Prévention du paludisme (malaria) : maladie parasitaire transmise par les piqûres de moustiques qui impose le recours à des mesures de protection individuelle (sprays, crèmes, diffuseurs électriques, moustiquaires…) A ces mesures, peut s’ajouter un traitement médicamenteux adapté à chaque individu : il convient de s’adresser à votre médecin habituel ou à un centre de conseils aux voyageurs. Le traitement devra être poursuivi après le retour en France durant une durée variable selon le produit utilisé. Classification : Amazonie zone 3 ; ailleurs zone 1. Le paludisme est endémique au-dessous de 1500 mètres dans les provinces d’El Oro, Esmeraldas, Guayas, Manabi, Los Rios, Morona-Santiago, Napo, Pastaza, Sucumbios et Zamora-Chinchipe. Traitement préventif conseillé : mefloquine. Quito, les Galapagos et le centre du pays ne sont pas concernés par le paludisme.

Bien qu’aucune vaccination ne soit obligatoire, on doit considérer comme indispensables : fièvre jaune, poliomyélite.

Recommandées : diphtérie, hépatites A et B.

Il existe de nombreux foyers de rage. L’approvisionnement en vaccin antirabique n’est pas toujours régulier.

Quito et Guayaquil disposent d’une infrastructure hospitalière d’un bon niveau mais coûteuse. Des examens approfondis et des interventions urgentes peuvent y être pratiqués.

Dans la Sierra, l’altitude impose un rythme de vie plus lent. Cette région peut être déconseillée aux personnes atteintes d’une maladie cardiaque ou respiratoire.
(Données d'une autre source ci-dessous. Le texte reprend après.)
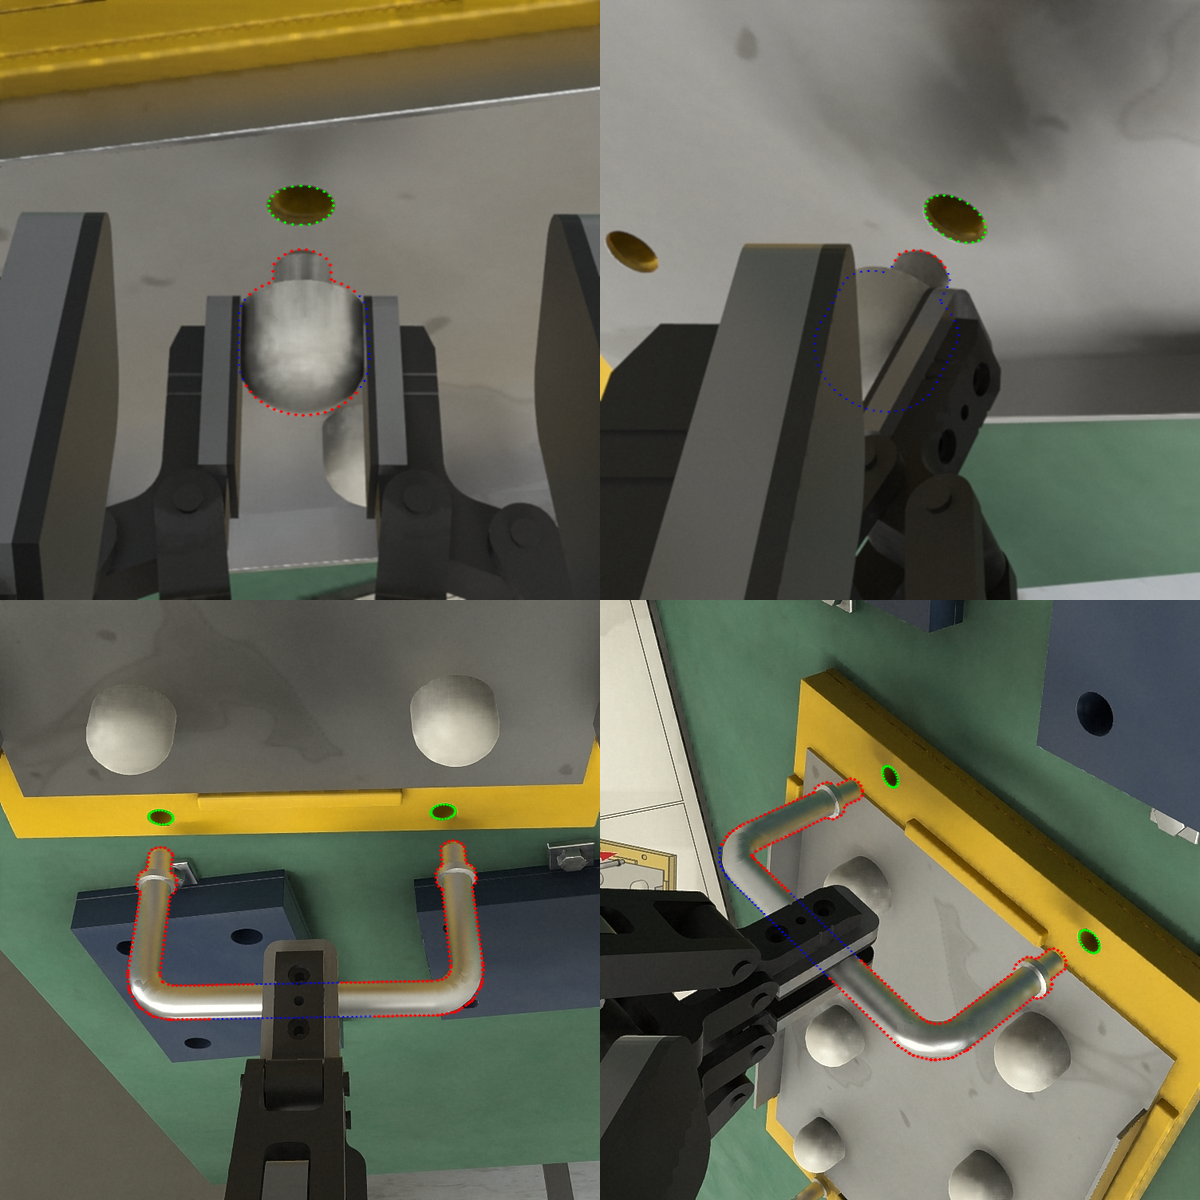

Les malaises dus à l’altitude durent généralement de 15 jours à un mois.

Il est conseillé : 

  •  de ne pas consommer l’eau du robinet. Dans les restaurants, éviter les glaçons, les crudités, voire les fruits de mer. 
  •  de se protéger du soleil 
  •  d’être vigilant face aux MST. Le sida peut être transmis lors de transfusions sanguines.

Il est recommandé de consulter le médecin traitant avant le départ et de contracter une assurance couvrant les frais médicaux et de rapatriement sanitaire.